Tasks characterize a professional's work. Professional standards in particular often regulate certain duties. In the following, duties do not stand for the specialized duties of an auditor or lawyer, which are sufficiently well known. Therefore, it does not refer to a professional's given skill set. Where applicable, these are specified in detail in professional standards, laws, decrees, and so forth, to their specific field of expertise. They are special tasks predominately related to the auditor's own management and the management of employees. In this sense, they are the key tasks that are especially critical success factors. Those who perform these tasks poorly will not be as successful as professionals. At its core, the book deals with the professional tasks for successful self-management and management of employees. Transfer to personal life is possible for some tasks. For example, the "setting goals" task applies to both professional and personal life. Successful professionals can distinguish the essential from the non-essential. They know their key tasks and perform them in an above average manner.
Tools are the third element and are used to perform the tasks. Professionals are more likely to expect technical tools in this Part of the book when reading the term tool. Closely related to the term tools are apps. To prevent gaps in expectations at this point, Part III, Tools is not essentially about technical aids. Technical aids can make it easier to perform the tasks described above. In the age of digitalization, there are a large number of apps that represent technical tools, and in the tools presented here, technical aids are mentioned only in passing. Rather, Part III is about tools that have already been used in part by professionals long before the advent of digitalization. These are tools that successful professionals, managers, and entrepreneurs have also used in their daily work both skillfully and correctly. Since the tools I have presented are a selection of valuable soft skills, they were never a formal curriculum in training, in college, or in a professional exam. The tools presented here are the key to a successful professional life and happy private life.
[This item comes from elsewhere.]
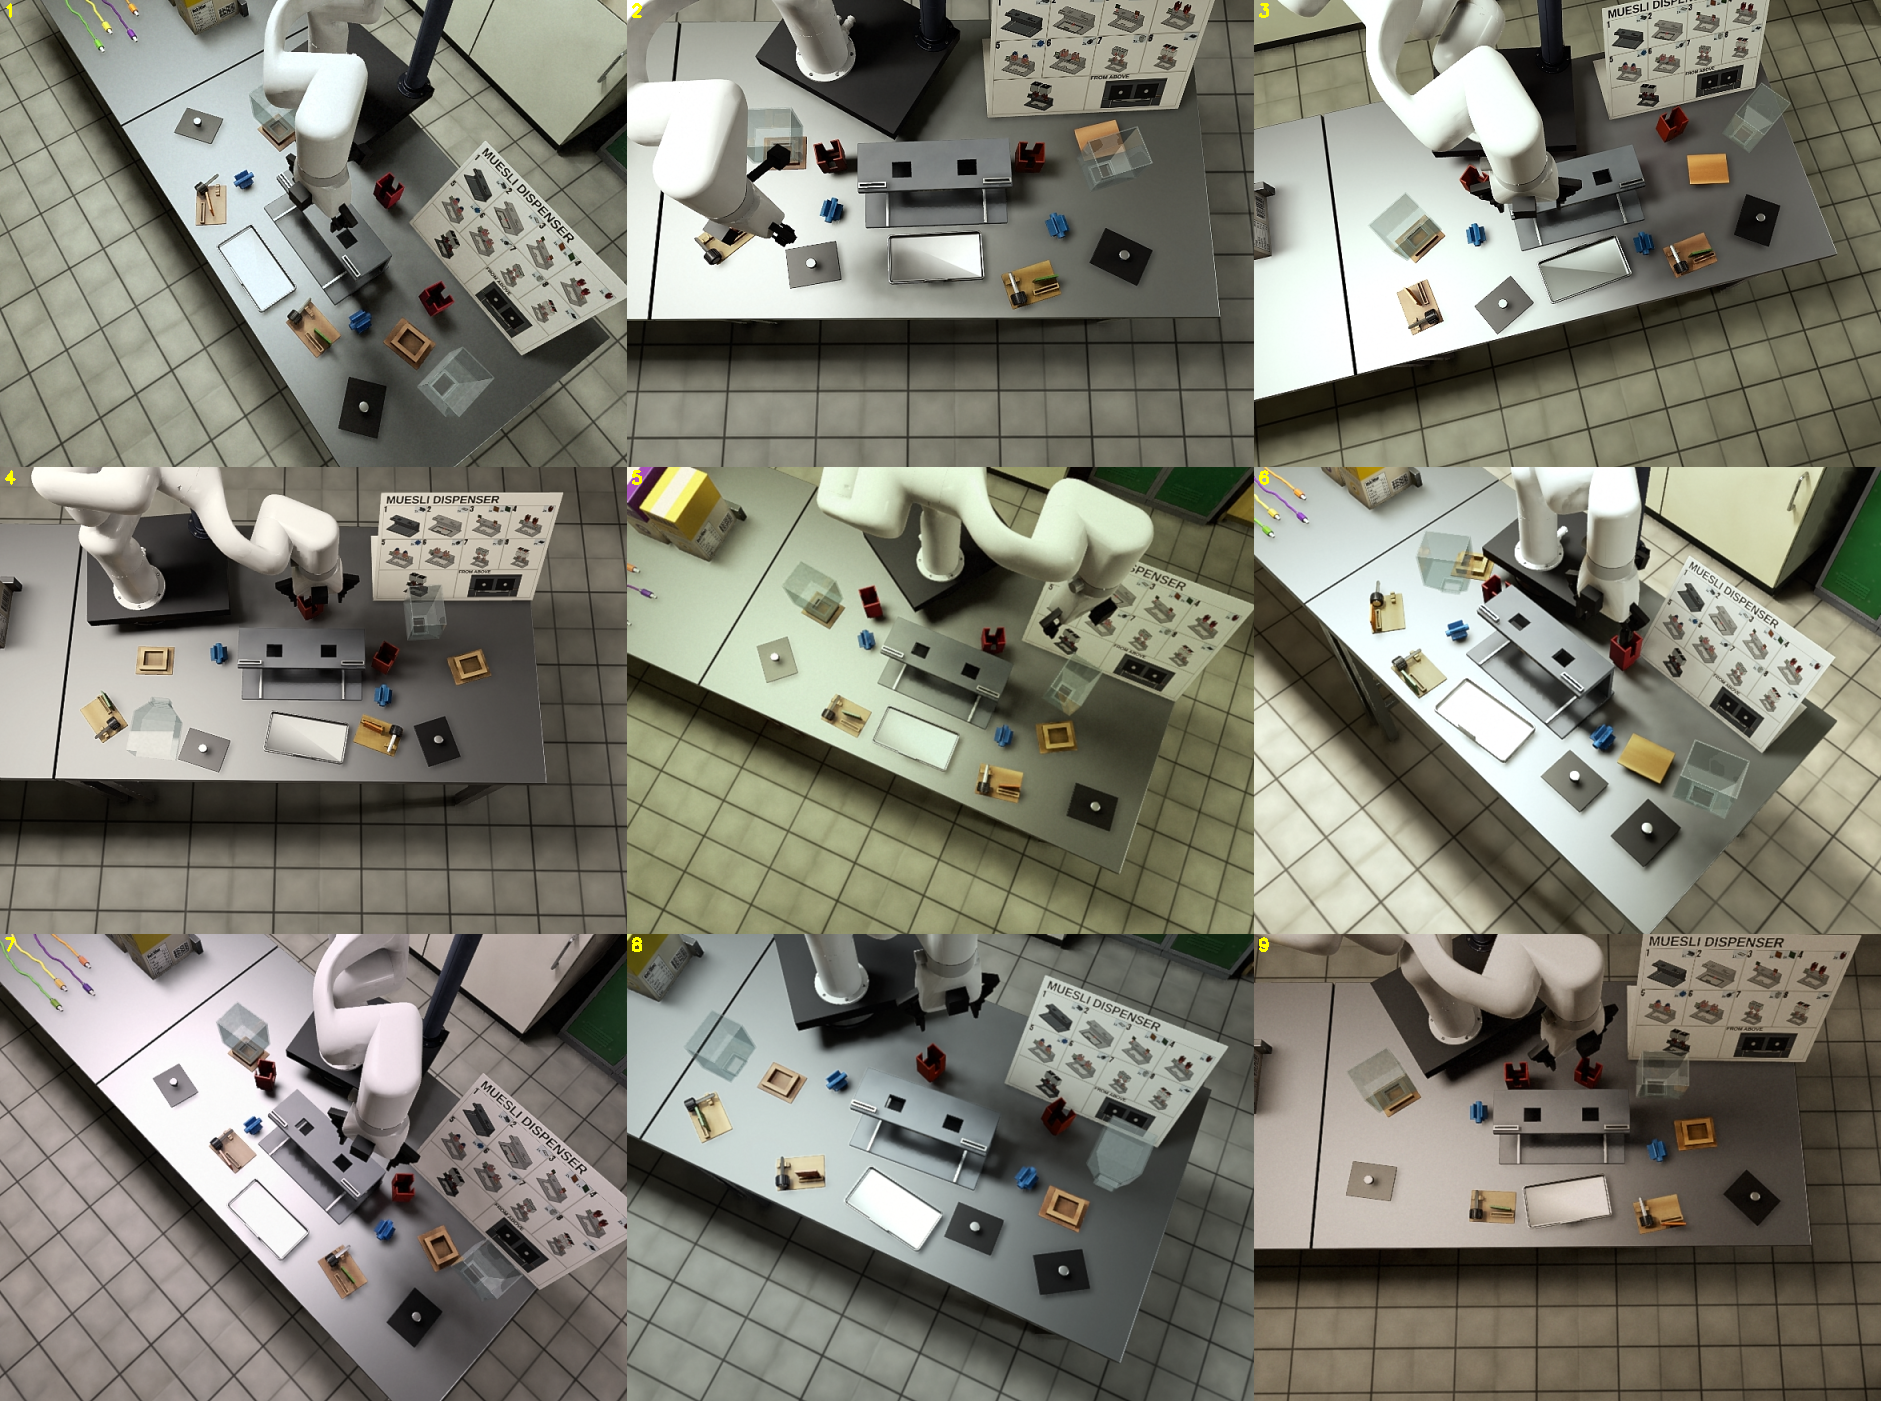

However, mastering these tools requires a willingness to learn. Surely most people know that life consists of a lifelong learning process. Professionals in particular are accustomed to learning through regular continuing education. By contrast, soft skills are not trained and assessed in preparation for the professional exams as lawyers, tax consultants and auditors. Here, learning may be like learning a new language.
The tools will help you perform the tasks and adhere to the principles of successful professionals.
Incidentally, professionals should ask themselves whether the following principles, tasks, and tools are useful. Before rejecting an idea, every professional should consider whether it could help in achieving professional and personal goals. Whenever an internal resistance to a statement arises, it could be a moment in your life that moves you forward. Analyze exactly why you are rejecting the thought. Anything that leads to a positive change in your...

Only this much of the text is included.